Doubt can creep into any man’s soul. Pope Benedict XVI was unabashed in admitting that doubt had sometimes afflicted him. In his book Introduction to Christianity, he declared doubt an unavoidable part of human existence. I feel that he is correct. Moreover, doubt can work most powerfully upon one who is alone in his faith.
What really holds faith fast is the determination to go on living it:
Gavin extracted himself from his bed and plunged into his Sunday morning ritual. When he'd buckled himself into the passenger seat of his father's car, and Evan had backed them out of the driveway and onto Kettle Knoll Way, he said, "Dad? Do you ever...doubt?"
"Hm? Our faith in God, you mean?" Evan kept his eyes on the dark ribbon of road unwinding before them.
"Yeah." Gavin braced himself for the answer. What he got was not what he expected.
"Now and then," his father said. "It's hard not to doubt something you can't see or touch. But faith isn't about certainty. It's about will."
"So you...will away your doubts?"
Evan chuckled. "That would be a neat trick, wouldn't it?" He pulled the Mercedes Maybach into the small side parking lot of Our Lady of the Pines, parked and killed the engine. "No, I simply command myself to do as I know I should do. Faith is expressed just as much by our deeds as by our words. As long as I can consistently act from faith, I can keep my grip on it, regardless of my doubts." He nodded toward the unlit church, barely visible in the darkness. "You might say that's why we're here."
But even that determination can falter in the face of severe temptation – and never doubt this, at least: it’s the best among us who are most severely assailed by their tempters.
A companion in faith is a kind of armor against doubt. If you have one, you can’t doubt your own intellect or sanity without doubting his as well. Cleophas and his companion on the journey to Emmaus saw the same thing: the risen Christ, briefly revealed to them in His glory. Neither doubted for that same reason.
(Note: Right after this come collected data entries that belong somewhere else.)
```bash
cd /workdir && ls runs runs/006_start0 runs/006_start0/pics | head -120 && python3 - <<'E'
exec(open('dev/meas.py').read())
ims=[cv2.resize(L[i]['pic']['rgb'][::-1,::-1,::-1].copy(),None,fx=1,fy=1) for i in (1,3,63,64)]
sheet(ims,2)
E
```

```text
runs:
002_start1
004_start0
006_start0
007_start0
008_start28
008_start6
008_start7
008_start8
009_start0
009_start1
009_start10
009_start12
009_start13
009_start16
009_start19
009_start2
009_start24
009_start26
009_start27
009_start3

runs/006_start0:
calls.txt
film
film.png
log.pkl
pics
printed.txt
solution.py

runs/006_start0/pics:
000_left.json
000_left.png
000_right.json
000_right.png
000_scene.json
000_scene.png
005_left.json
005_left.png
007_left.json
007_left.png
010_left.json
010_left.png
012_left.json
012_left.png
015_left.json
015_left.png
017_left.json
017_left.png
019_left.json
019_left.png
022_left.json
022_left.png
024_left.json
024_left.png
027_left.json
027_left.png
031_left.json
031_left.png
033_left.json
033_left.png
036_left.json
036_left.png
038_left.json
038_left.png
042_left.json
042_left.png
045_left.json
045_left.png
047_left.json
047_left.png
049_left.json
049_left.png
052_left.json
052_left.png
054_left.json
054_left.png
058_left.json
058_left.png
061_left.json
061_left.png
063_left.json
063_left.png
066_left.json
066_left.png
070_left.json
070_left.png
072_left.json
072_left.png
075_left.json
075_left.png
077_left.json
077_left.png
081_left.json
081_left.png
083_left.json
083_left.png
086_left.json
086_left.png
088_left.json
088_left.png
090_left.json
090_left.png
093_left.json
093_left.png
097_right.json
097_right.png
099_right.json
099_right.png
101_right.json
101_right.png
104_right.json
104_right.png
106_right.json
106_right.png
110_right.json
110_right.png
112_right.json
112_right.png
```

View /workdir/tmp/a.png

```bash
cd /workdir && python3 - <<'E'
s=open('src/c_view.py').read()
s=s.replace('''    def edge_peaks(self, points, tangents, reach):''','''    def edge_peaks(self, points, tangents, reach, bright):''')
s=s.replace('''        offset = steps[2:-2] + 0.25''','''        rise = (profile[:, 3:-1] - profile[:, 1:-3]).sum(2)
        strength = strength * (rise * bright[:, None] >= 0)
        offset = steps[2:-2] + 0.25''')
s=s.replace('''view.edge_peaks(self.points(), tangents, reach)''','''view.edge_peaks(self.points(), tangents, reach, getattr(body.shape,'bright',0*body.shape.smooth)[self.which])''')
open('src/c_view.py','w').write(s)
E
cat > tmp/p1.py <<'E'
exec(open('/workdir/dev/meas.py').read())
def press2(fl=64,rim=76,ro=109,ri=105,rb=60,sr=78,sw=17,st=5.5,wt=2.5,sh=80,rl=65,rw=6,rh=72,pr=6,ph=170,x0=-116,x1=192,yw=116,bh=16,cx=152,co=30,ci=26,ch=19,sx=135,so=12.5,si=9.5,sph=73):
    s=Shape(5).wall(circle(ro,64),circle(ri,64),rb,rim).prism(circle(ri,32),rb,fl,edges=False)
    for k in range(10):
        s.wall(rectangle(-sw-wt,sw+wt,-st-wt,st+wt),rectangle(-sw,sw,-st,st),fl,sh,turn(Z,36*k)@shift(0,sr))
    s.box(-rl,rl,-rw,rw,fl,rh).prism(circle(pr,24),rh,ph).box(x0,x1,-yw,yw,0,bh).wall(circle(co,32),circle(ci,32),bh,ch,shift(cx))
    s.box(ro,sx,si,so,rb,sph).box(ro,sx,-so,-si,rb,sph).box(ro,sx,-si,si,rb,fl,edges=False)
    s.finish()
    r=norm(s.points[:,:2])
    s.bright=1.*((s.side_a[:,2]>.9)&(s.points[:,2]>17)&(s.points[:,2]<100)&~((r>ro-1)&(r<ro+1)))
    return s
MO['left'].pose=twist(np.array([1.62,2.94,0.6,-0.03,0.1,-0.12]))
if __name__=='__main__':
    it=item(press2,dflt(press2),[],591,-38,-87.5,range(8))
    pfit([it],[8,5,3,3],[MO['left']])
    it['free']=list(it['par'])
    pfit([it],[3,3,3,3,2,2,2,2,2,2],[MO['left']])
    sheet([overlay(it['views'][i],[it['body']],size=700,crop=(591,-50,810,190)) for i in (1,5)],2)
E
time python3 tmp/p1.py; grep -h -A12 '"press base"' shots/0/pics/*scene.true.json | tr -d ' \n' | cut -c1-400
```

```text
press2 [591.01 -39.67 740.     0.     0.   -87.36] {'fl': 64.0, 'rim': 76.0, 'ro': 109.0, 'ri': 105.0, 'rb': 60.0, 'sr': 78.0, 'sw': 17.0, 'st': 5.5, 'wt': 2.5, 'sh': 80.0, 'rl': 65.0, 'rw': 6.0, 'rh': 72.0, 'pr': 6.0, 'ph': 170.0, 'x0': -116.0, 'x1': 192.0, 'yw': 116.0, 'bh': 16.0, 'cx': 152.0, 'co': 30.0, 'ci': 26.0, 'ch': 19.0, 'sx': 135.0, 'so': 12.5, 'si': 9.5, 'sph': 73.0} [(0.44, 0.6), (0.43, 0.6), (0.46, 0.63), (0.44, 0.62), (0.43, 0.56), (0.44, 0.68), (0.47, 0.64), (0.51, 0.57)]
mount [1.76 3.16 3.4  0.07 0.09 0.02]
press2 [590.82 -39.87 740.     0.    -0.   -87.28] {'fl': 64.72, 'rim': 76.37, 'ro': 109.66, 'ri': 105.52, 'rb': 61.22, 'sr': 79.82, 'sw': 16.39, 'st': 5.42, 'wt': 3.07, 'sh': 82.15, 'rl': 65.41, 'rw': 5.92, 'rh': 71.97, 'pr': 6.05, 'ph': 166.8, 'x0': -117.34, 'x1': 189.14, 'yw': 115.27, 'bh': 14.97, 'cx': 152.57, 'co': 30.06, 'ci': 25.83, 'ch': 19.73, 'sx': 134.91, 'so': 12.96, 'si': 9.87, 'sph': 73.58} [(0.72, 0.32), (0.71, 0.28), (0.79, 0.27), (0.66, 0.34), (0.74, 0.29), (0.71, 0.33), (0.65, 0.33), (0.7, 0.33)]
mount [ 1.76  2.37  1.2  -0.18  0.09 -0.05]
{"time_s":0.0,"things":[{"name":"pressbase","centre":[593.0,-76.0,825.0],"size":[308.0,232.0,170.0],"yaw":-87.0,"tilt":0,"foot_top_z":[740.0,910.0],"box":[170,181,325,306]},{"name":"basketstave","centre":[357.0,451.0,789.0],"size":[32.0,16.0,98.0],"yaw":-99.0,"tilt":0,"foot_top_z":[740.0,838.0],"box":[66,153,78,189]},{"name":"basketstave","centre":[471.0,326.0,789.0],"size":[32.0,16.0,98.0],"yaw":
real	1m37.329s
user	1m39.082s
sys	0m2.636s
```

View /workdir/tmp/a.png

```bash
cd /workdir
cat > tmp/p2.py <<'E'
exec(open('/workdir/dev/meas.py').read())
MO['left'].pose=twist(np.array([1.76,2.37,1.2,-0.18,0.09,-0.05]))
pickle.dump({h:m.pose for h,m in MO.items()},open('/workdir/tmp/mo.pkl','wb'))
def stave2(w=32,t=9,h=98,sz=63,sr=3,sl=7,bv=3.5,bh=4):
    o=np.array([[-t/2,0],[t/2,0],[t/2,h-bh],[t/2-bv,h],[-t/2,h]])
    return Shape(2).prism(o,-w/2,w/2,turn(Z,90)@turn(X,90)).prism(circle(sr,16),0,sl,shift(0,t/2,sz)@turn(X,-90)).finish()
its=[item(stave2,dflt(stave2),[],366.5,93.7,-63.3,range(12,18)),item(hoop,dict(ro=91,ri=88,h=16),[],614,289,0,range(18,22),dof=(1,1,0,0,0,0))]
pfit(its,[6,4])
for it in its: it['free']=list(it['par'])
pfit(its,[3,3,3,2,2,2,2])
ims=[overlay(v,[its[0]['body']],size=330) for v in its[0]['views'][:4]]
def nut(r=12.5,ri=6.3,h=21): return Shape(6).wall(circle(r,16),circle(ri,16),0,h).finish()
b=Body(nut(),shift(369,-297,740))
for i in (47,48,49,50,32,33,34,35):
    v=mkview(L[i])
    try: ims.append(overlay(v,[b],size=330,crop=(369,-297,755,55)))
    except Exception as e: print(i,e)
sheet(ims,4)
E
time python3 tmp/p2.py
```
Perhaps you don’t have a companion in faith. Perhaps you don’t feel you need one. But if there’s room in your life, why not see about making the acquaintance of someone like yourself who’s willing to talk about his faith now and then? He’ll be a fallible human believer, who’s subject to doubt from time to time. But at such times he’ll have you, and vice versa. Each of you, in living your faith, will help to protect the other.